Das System des FishProtectors wurde an der Universität Innsbruck entwickelt und in umfangreichen Forschungsprojekten in enger Kooperation mit internationalen Projektpartnern aus der Forschung (Arbeitsbereich für Angewandte Mechanik der Universität Innsbruck, Institut für Hydrobiologie und Gewässermanagement der Universität für Bodenkultur in Wien (BOKU)) und der Wirtschaft (Fa. Albatros Engineering GmbH in Österreich, IUS Weibel & Ness GmbH in Deutschland, Procom System S.A. in Polen) hinsichtlich seiner technischen Machbarkeit sowie der Fischschutz- und Fischleitwirkung untersucht [1].

 

Der große Vorteil des FishProtectors liegt darin, dass die lichten Seilabstände deutlich größer gewählt werden können als bei einem konventionellen Rechen.

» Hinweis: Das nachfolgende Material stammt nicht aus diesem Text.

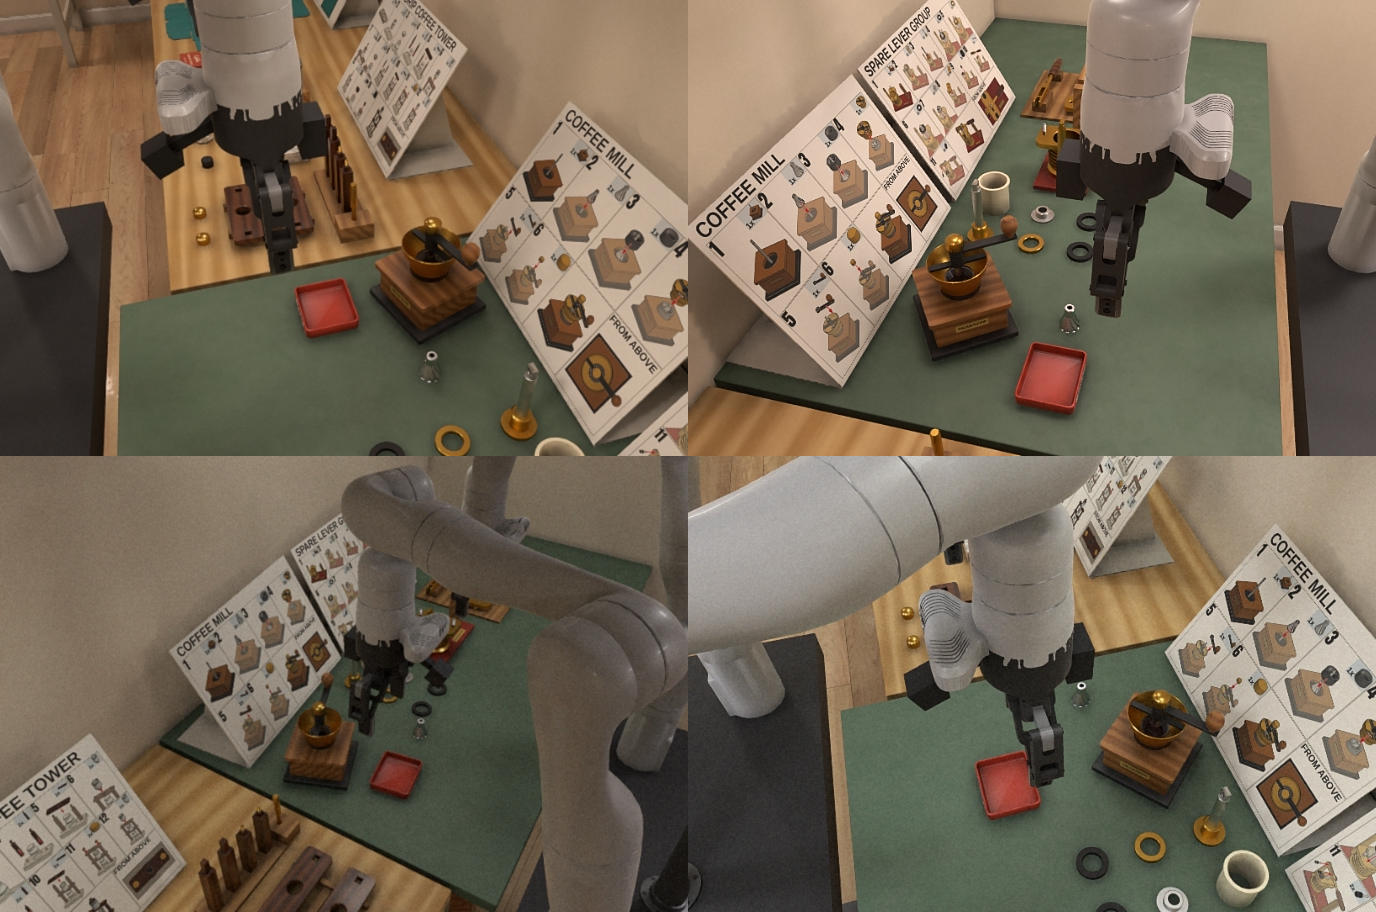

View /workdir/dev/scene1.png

Die Fische, welche die Barriere aufgrund ihrer Größe mit Leichtigkeit durchschwimmen könnten, werden durch das sich ausbildende elektrische Feld an der Passage gehindert und durch die Ausrichtung des FishProtectors zum Bypass hin geleitet.

 

Ein weiterer Vorteil des Systems liegt neben dem geringeren baulichen Aufwand vor allem in den geringeren hydraulischen Verlusten, welche sich durch die runde Seilform, den deutlich größeren Seilabstand aufgrund der Elektrifizierung und dem niedrigeren Verbauungsgrad durch das Fehlen von Streben und Abstandshaltern ergeben.

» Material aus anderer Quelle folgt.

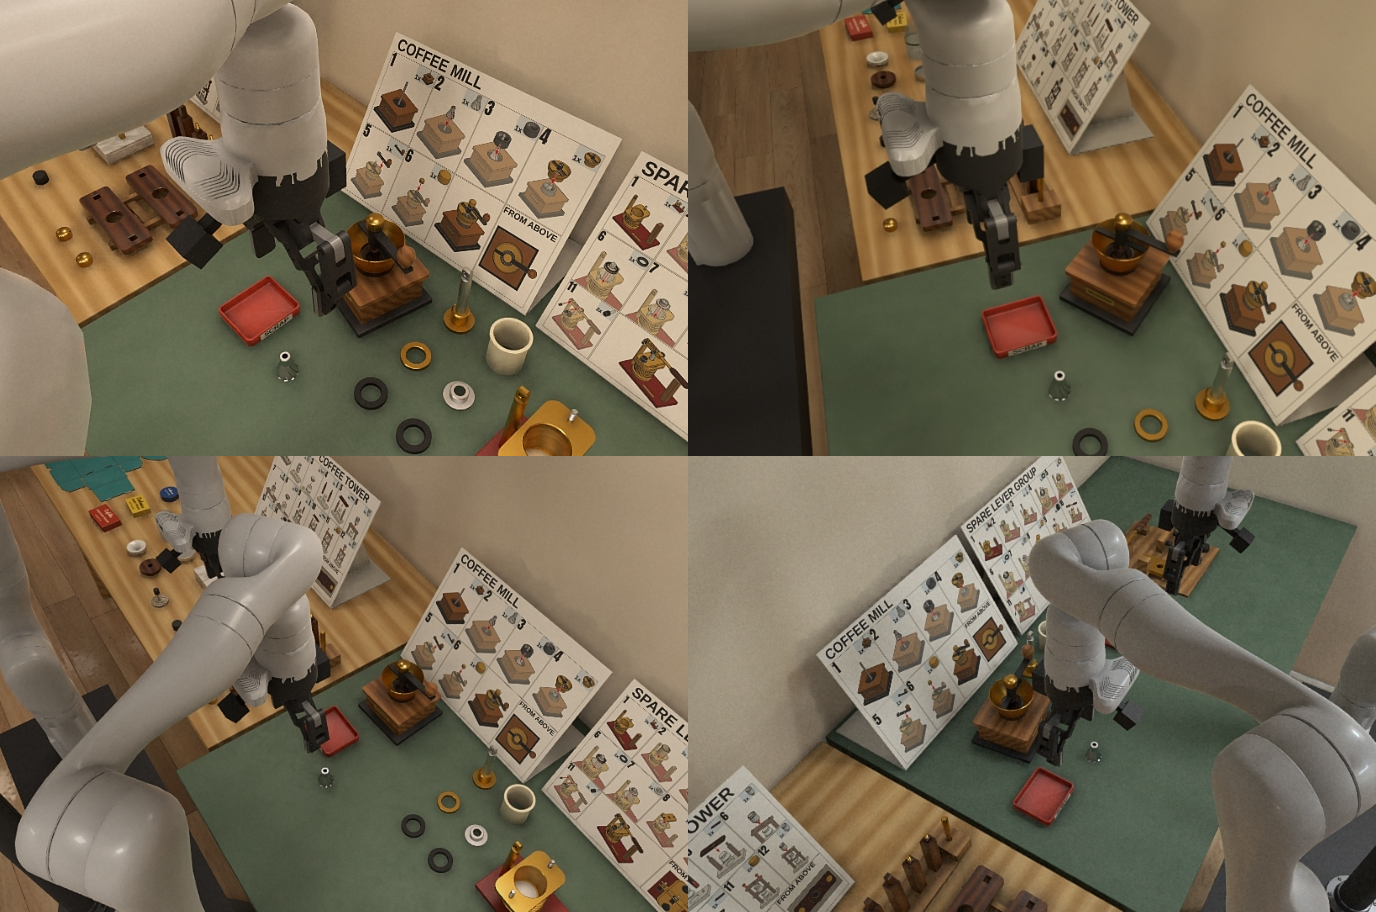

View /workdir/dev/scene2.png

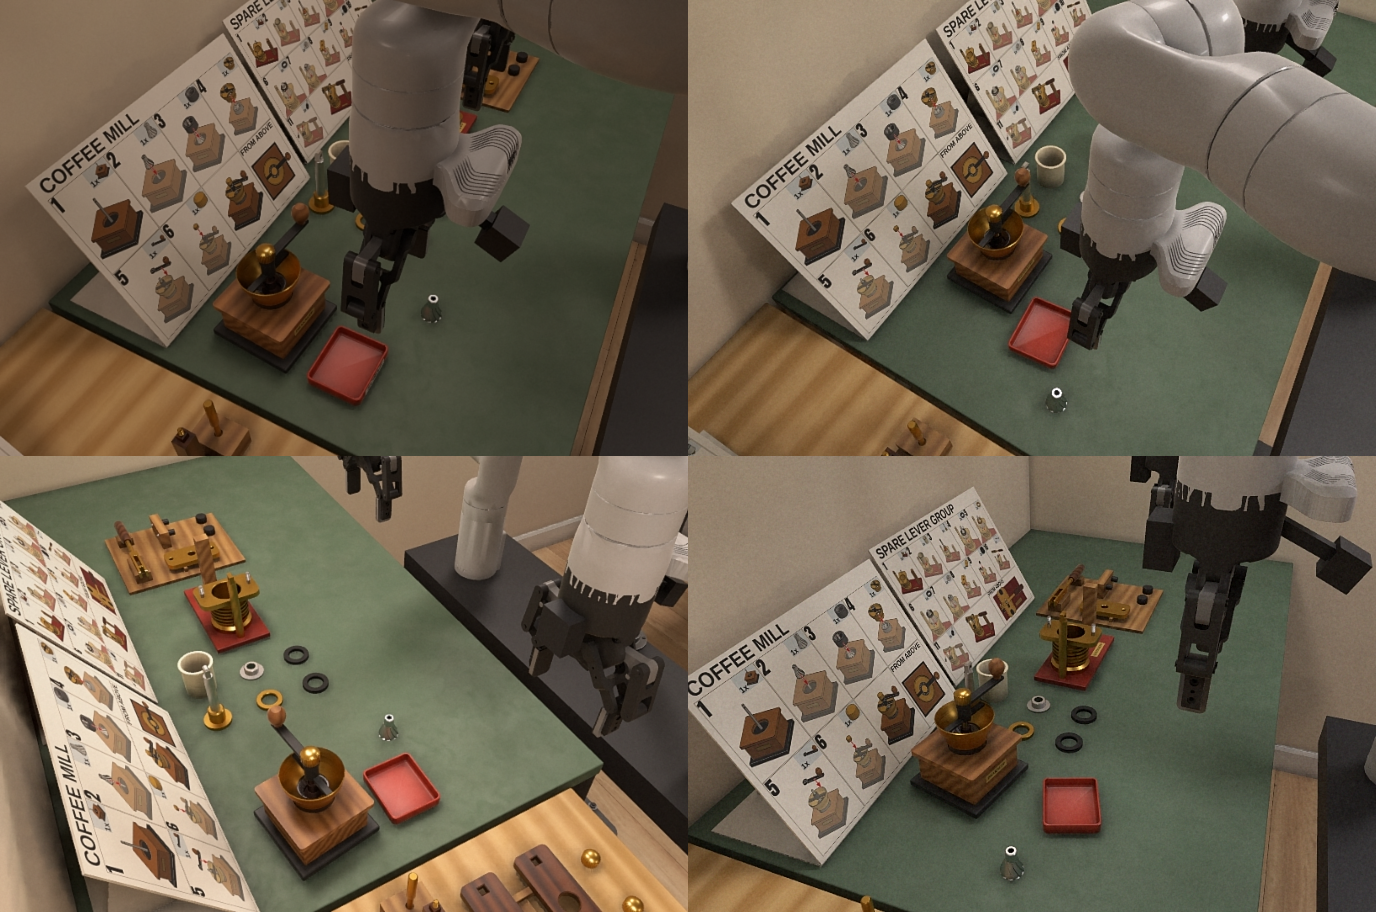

Der FishProtector kann an Anlagen jeder Größe installiert werden. Seillängen bis über 100 m sind technisch möglich [2].

 

Verhaltensbiologisches Prinzip

Die Fische erkennen in der Annäherung die mechanische Barriere trotz der großen lichten Weiten (z.B. 60 mm). Typischerweise richten sie dann ihren Körper gegen die Fließrichtung aus (d.h. Kopf in Richtung Oberwasser). In der weiteren vorsichtigen Annäherung an den FishProtector nehmen sie das elektrische Feld in deutlicher Distanz zu den Stahlseilen wahr und zeigen eine kontrollierte Fluchtreaktion in Richtung Oberwasser bzw. je nach Einbauwinkel der Seile bereits versetzt in Richtung des Bypasses (Abb. 2). Das spezielle Fischverhalten ist in der hybride Schutzwirkung des FishProtectors begründet [1].

 

Abb. 2: Fischverhalten am FishProtector
Abb. 2: Fischverhalten am FishProtector

Betriebliche Aspekte und Rechenreinigung

Im Unterschied zu starren Horizontalrechen (bestehend aus Rechenstäben) ermöglicht die flexible Struktur des FishProtectors eine vorteilhafte Betriebsweise zur Rechenreinigung, indem die Seile einzeln oder auch gruppenweise entspannt werden können.

 

Während des Normalbetriebs sind alle Seile gespannt (Abb. 3-1).

 

Im Falle lokaler Verlegungen der Seile durch Treibgut (Laub, Gras, Äste und Ähnliches) können einzelne Seile oder Seilgruppen gelockert werden, um das Material auf der Rechenfläche zu mobilisieren. Das Treibgut wird bei überströmten Anlagen direkt über das Kraftwerk ins Unterwasser transportiert bzw. bei konventionellen Wasserkraftanlagen über die Rechenreinigung am Turbinenschutzrechen entfernt (Abb. 3-2).

 

Bei erhöhten Abflüssen werden die Seile auf der Gewässersohle abgelegt und der Fließquerschnitt für Abfluss und Feststoffe jeder Art freigegeben. So kann durch vollständiges oder teilweises Entspannen und Ablegen der Seile die gesamte Rechenfläche gereinigt und vor Verklausung geschützt werden (Abb. 3-3).

 

Abb. 3: Verschiedene Betriebsarten
Abb. 3: Verschiedene Betriebsarten

Literaturverzeichnis:

 

[1]

 

B. Brinkmeier, H. Böttcher, R. Tutzer und M. Aufleger, „Der Elektro-Seilrechen - Ein hybrides Fischschutzsystem für Wasserkraftanlagen,“ Wasserkraft & Energie, 2018.

[2]

 

H. Böttcher, B. Brinkmeier, M. Aufleger und B. Zeiringer, „Verhaltensuntersuchungen zum Fisch-schutz und Fischabstieg am Seilrechen,“ WASSERWIRTSCHAFT, Bd. 109, pp. 29-35, 3 2019.